We have developed two model-search algorithms which reduce the number of Bayes Factor calculations by clustering posterior densities to decide on the equality of substitution behavior in different contexts. The selected model's fit is evaluated using a Bayes Factor, which we calculate via model-switch thermodynamic integration. To reduce computation time and to increase the precision of this integration, we propose to split the calculations over different computers and to appropriately calibrate the individual runs. Using the proposed strategies, we find, in a dataset of primate Ancestral Repeats, that careful modeling of context-dependent evolution may increase model fit considerably and that the combination of a context-dependent model with the assumption of varying rates across sites offers even larger improvements in terms of model fit.
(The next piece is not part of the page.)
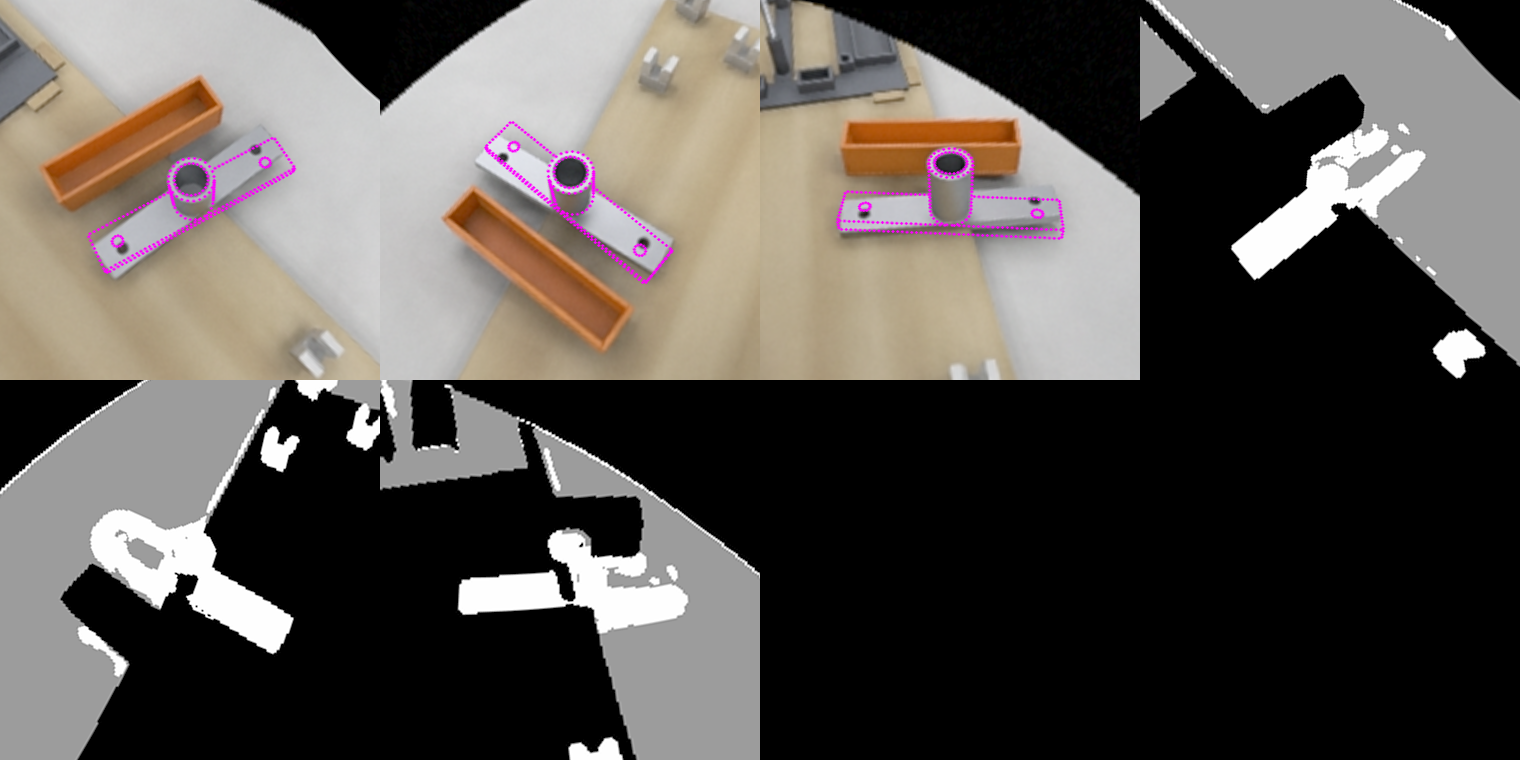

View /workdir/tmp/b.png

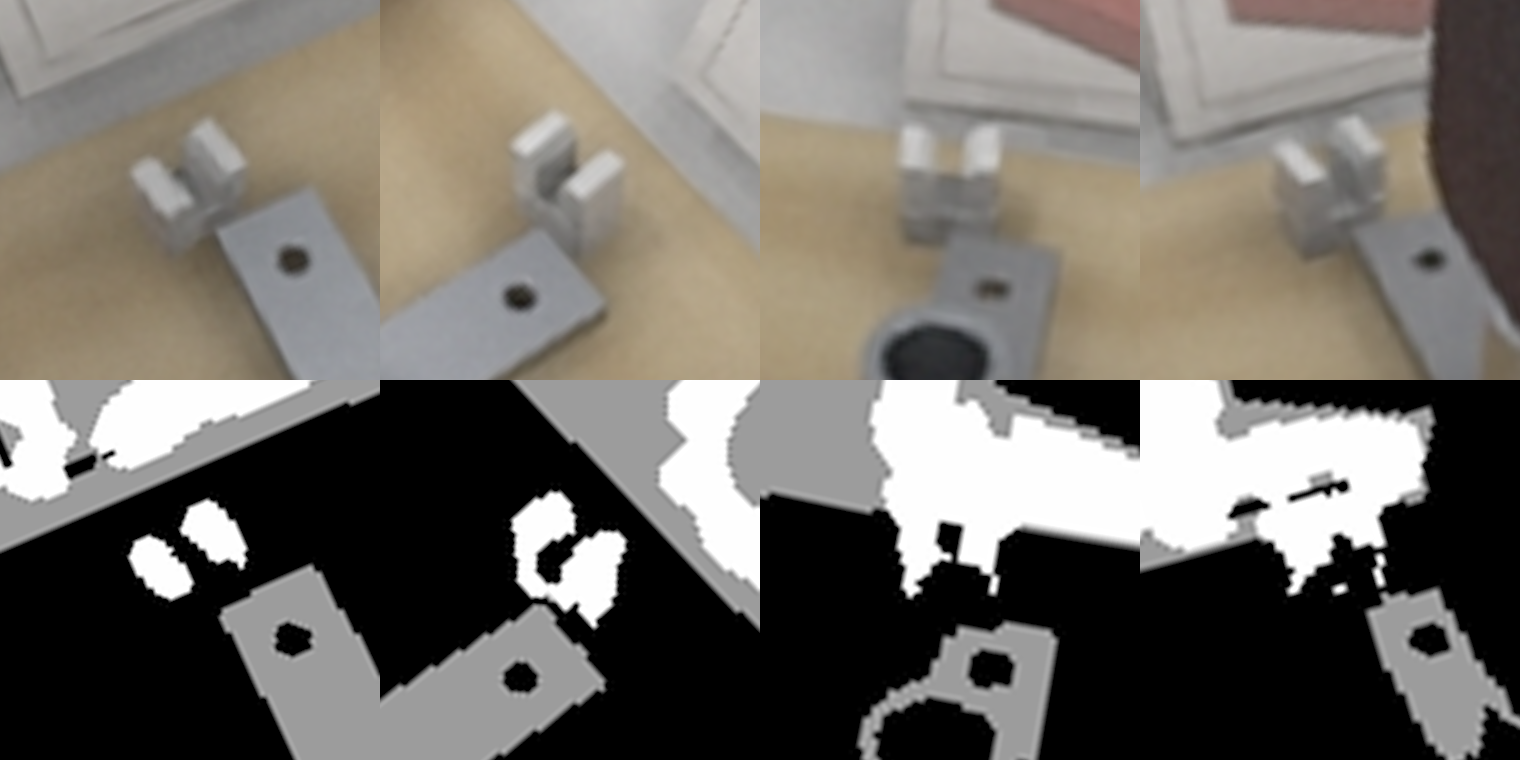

Using a smaller nuclear SSU rRNA dataset, we show that context-dependence may only become detectable upon applying model-building strategies.

Conclusion

While context-dependent evolutionary models can increase the model fit over traditional independent evolutionary models, such complex models will often contain too many parameters. Justification for the added parameters is thus required so that only those parameters that model evolutionary processes previously unaccounted for are added to the evolutionary model. To obtain an optimal balance between the number of parameters in a context-dependent model and the performance in terms of model fit, we have designed two parameter-reduction strategies and we have shown that model fit can be greatly improved by reducing the number of parameters in a context-dependent evolutionary model.